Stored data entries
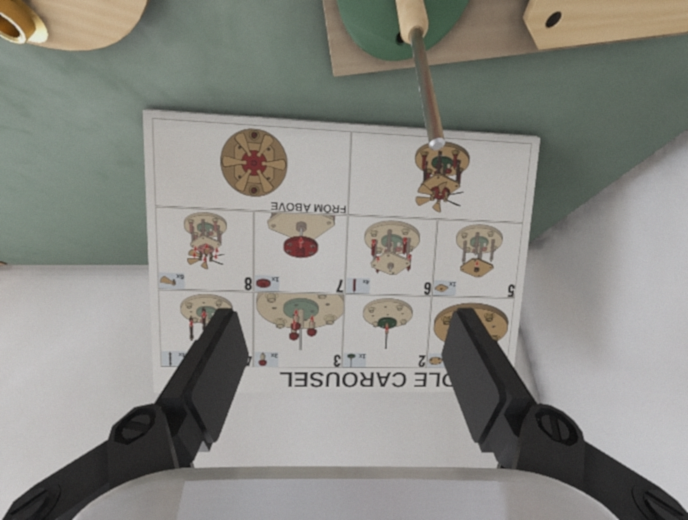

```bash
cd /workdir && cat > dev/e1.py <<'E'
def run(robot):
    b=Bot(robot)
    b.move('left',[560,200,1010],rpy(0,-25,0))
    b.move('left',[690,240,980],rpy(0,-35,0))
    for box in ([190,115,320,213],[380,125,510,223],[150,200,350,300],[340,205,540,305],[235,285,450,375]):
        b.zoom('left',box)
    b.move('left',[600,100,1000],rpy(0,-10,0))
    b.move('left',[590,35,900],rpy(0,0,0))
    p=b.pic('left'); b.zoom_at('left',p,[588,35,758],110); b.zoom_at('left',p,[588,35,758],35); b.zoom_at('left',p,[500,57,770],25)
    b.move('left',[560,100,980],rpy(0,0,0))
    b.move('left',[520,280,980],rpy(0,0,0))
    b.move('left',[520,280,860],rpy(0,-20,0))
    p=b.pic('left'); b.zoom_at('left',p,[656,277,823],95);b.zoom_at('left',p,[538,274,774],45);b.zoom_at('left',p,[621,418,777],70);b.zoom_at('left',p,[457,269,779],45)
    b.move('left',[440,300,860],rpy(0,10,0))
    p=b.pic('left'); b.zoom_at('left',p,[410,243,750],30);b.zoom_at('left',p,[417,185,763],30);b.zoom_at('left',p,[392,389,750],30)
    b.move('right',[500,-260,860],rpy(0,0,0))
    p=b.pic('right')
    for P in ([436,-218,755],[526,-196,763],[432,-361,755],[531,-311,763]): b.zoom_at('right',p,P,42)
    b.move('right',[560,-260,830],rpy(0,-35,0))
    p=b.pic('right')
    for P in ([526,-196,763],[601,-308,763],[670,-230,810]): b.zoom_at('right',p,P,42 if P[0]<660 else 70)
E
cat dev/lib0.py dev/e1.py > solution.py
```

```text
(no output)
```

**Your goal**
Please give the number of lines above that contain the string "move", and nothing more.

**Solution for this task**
10